Anyway, it’s probably not so surprising that Eltahawy misunderstands her constitutional rights.  As the video shows, she also seems to think she has a First Amendment right to vandalize the private property of others that carries a message she opposes.  (!) But I thought I would leave the First Amendment issue to others, and just focus on the rights at arrest.

UPDATE: It turns out that New York state law does have a statutory notice requirement, but it’s somewhat unclear if it applies when the officer catches the suspect in the act. The general notice requirement is found in N.Y. CPL. LAW § 140.15:

The arresting police officer must inform such person of his authority and purpose and of the reason for such arrest unless he encounters physical resistance, flight or other factors rendering such procedure impractical.

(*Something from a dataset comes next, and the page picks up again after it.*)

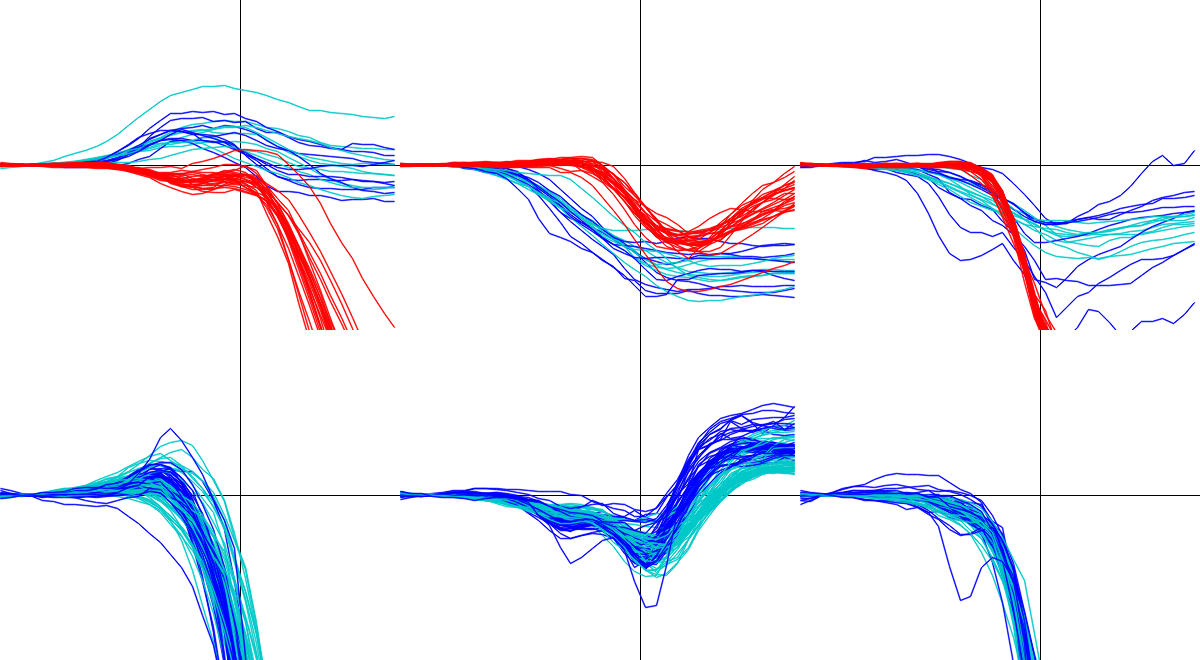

The uncertainty as to whether it applies here follows from its history. Section 140.15 is an updated version of the former Code of Criminal Procedure § 180, which had an explicit exception when the defendant was arrested in the actual commission of the crime. New York courts reasoned that this made sense because a person arrested in the middle of a crime “is fully aware of what he is doing and why he is being taken into custody.” Squadrito v. Griebsch, 1 N.Y.2d 471, 474 (1956). The circumstances created an implied notice. See People v. Coffey, 12 N.Y.2d 443, 453, 240 N.Y.S.2d 721, 191 N.E.2d 263 (1963) (where a defendant was arrested for speeding but not informed of the reason for arrest, there is no requirement of notice because “on the whole picture [the person arrested] had for our present purposes sufficient notice as to the cause for his capture and detention”). The updated version of the statute was passed without commentary, and there is some uncertainty as to whether the new version was meant to incorporate the caselaw on the earlier version on the theory that the person has implied notice as to the reason of their arrest if they are caught in the act. People v. Henry, 152 Misc.2d 848, 579 N.Y.S.2d 565 (N.Y.Sup. 1991). If any New York practitioners know more of the details, please send them on.